Fixed income (FI) was this month’s winning asset class with $2.5B of inflows, while equities came in close behind, gathering $2.4B. This is only the second month in the last eleven that equity flows have been behind fixed income.
EMEA-listed gold funds continued to attract inflows and US-listed gold funds also gathered assets after significant outlfows in July.
Patrick Mattar, from the iShares EMEA capital markets team at BlackRock, comments on the five key stories behind the European ETP flows in August:
Key themes this month:
- Ooh la la
- August was another positive month for European equities. Despite being down on July’s figure, the $1.1B that went into EMEA-listed ETFs mean there have now been 12 consecutive months of European equity ETP inflows – the longest inflow run on record.
- We also witnessed the continuation of a trend highlighted last month: the bulk of the flow into European equities across all listing went into EMEA-listed ETPs. US-listed equivalents had a monthly outflow (-$120m) for only the second time since November 2016.
- It seems clear that US investors’ appetite for European equities has waned somewhat in the last couple of months while European investors have continued to allocate and with scale.
- The trend is your friend
- There was a $300m net inflow to EMEA-listed momentum factor ETFs in August, the largest month for flows into momentum exposures ever. The majority went to world equity momentum ETFs.
- Over the last 12 months, there has been something of a rotation out of the low volatility factor towards the value factor. From the start of the year to end-July, there were inflows of $3.0B into EMEA-listed momentum ETFs. Since July, flows into value factor ETFs have stalled, while momentum factor funds have had record inflows.
- The momentum factor provides exposure to stocks in a given universe that have performed well in the recent past. The pick up in flows to this area suggests that some investors are currently living by that old mantra ‘the trend is your friend’.
- Banking on financials
- August was the sixth inflow month in a row for European financials sector ETPs. It also means that the last six months are the largest ever in terms of inflows for these funds, many investors may be focussing on depressed valuations after a long period of underperformance.
- There were outflows from more-defensive Europe sector ETPs with the largest withdrawals from industrials and consumer services funds, European cyclicals seem to be in vogue.
- Concurrently, open interest in Eurex-listed Eurozone banks futures contracts is close to all-time highs (€7.6B). European banks indices have had strong upward moves recently which suggests many futures positions have been dominated by bullish investors. With the exaggerated skew toward ‘long’ futures contracts increasing roll costs on these contracts, investors with a positive view on European financials may start to look to ETFs for a more efficient exposure.
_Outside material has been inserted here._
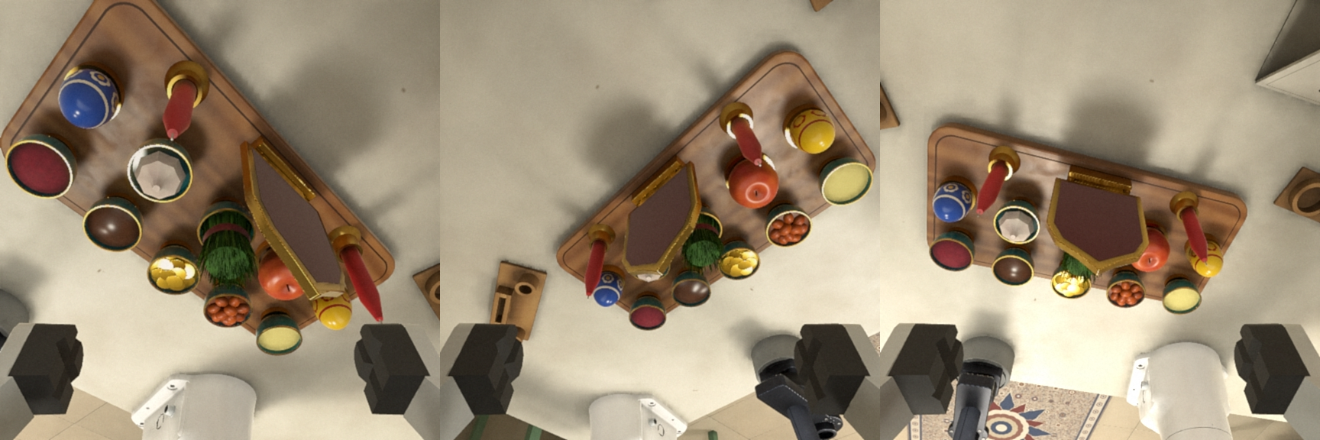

- Fixed income fragmentation
- € investment grade (IG) and emerging market debt (EMD) ETPs have been the dominant inflow groups within FI in Europe this year. Combined, these products have attracted $11.2B of the total $22.1B added to EMEA-listed FI ETPs in 2017.
- August was different: €IG and EMD ETPs contributed only 37% of the total EMEA FI flows having contributed 67% of the flows over the three preceding months. The absolute flow values are also seemingly on a slight decline for both categories (see chart).
- Of the other FI categories, European sovereign and $IG ETPs were stand outs in August, attracting a combined $900m. On this evidence, it appears that investor views on FI are currently mixed with no clear consensus.
- Gold rush
- EMEA-listed Gold ETPs attracted $0.3B in August, continuing a strong period for the yellow metal: there have been inflows every month and a cumulative $3.7B of inflows into EMEAlisted gold ETPs this year.
- We have previously highlighted that US and EMEA investors appear to have had opposing views on gold this year. In August, this pattern reversed as there were inflows into both. US-listed gold ETPs attracted $1.1B.
- In a month characterised by rising tensions between the US and North Korea it appears that US investors have started to shelter in gold.